Portanto, converse com outros adeptos e reflita sobre até onde você deseja ir. Após isso, pesquise as possibilidades dentro da técnica, como posições, objetos e se deseja ser submisso ou dominador.
Acessórios BDSM
Alguns acessórios potencializam a experiência BDSM, reforçando ideias de hierarquia. Eles podem ser encontrados em sex shop e os mais comuns são:
- Coleiras
- Algemas
- Chicotes
- Cordas
- Correntes
- Mordaça.
Dicionário básico para BDSM
Baunilha - o termo Baunilha costuma ser utilizado para descrever as pessoas fora do meio BDSM, que vivem e se relacionam de maneiras mais "tradicionais", ou para descrever os âmbitos mais comuns da vida cotidiana, a vida sem relação com BDSM.
Switcher - é uma pessoa que pode transitar entre os papéis de dominação e submissão.
Até que ponto o BDSM é saudável?
De acordo com a Organização Mundial da Saúde (OMS), para a prática sexual ser saudável, ela deve preservar o bem-estar biopsicossocial do ser humano.
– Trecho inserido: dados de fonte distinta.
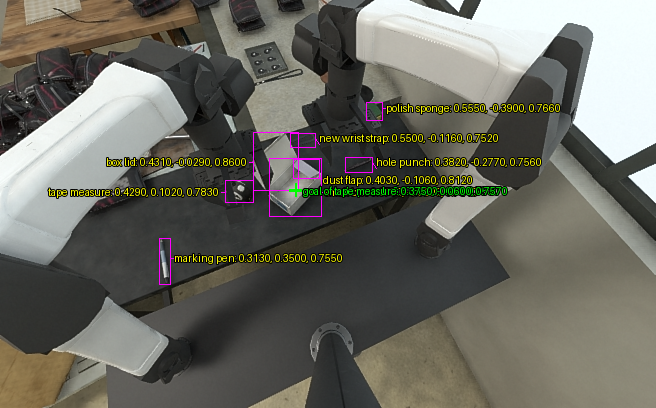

Em outras palavras, os comportamentos sexuais só devem ser acompanhados clinicamente caso afetem negativamente a vida do indivíduo e daqueles que se relacionam com ele.
O sadismo, por exemplo, só é considerado uma doença quando a pessoa se excita sexualmente com violência não consensual ou fantasiada, colocando a própria vida e a dos outros em risco.
"Se a pessoa não sofrer e não prejudicar terceiros, não é uma patologia. O importante é sempre saber quem está no controle: você manda no seu desejo ou o desejo manda em você?", indaga Marcos.
Autoestima x sadomasoquismo: existe relação?
A sexualidade é um reflexo de nossas particularidades e, portanto, não há respostas definitivas. "Entre o preto e o branco, qualquer comportamento pode ser pintado com muitos tons de cinza", metaforiza Marcos.
Entretanto, tudo é possível: há quem busque no BDSM um escape para suas complicações mentais-afetivas-sociais. É como se o submisso procurasse reafirmar suas inseguranças no sexo sadomasoquista.
Em contrapartida, outras pessoas podem ter uma autoestima alta e, por isso, buscam outros pontos de vista nas mais variadas áreas da vida, incluindo a sexual.
"Curiosamente, muitas posições sociais de poder (liderança, riqueza, autoritarismo) levam o indivíduo a práticas sexuais contrárias à sua posição (querer ser pisoteado e xingado nos bastidores sexuais)", exemplifica.
Por isso, é importante reservar momentos de reflexão e autoconhecimento na rotina para entender o que nos motiva a tomar certas decisões, sejam elas sexuais ou não.
BDSM empodera as mulheres?
"Pense na personagem Mulher Maravilha. No início, a personagem foi censurada das bancas de revistas por ser sádica, já que usava seu laço da verdade para submeter os homens à sua vontade", ilustra Marcos.
Para o sexólogo, a super-heroína e outras mulheres reais inspiraram as pessoas a dominarem diversos aspectos de suas vidas, incluindo a sexual.
Por isso, assumir um papel de controle no sexo pode reafirmar a quebra dos padrões machistas da sociedade, especialmente na cama - onde, historicamente, muitas mulheres foram e são submetidas aos desejos do homem.
Referências
- Marcos Santos, sexólogo, terapeuta, conselheiro sexual e especialista em Sexualidade Humana na plataforma Sexo sem Dúvida
- Organização Mundial de Saúde (OMS).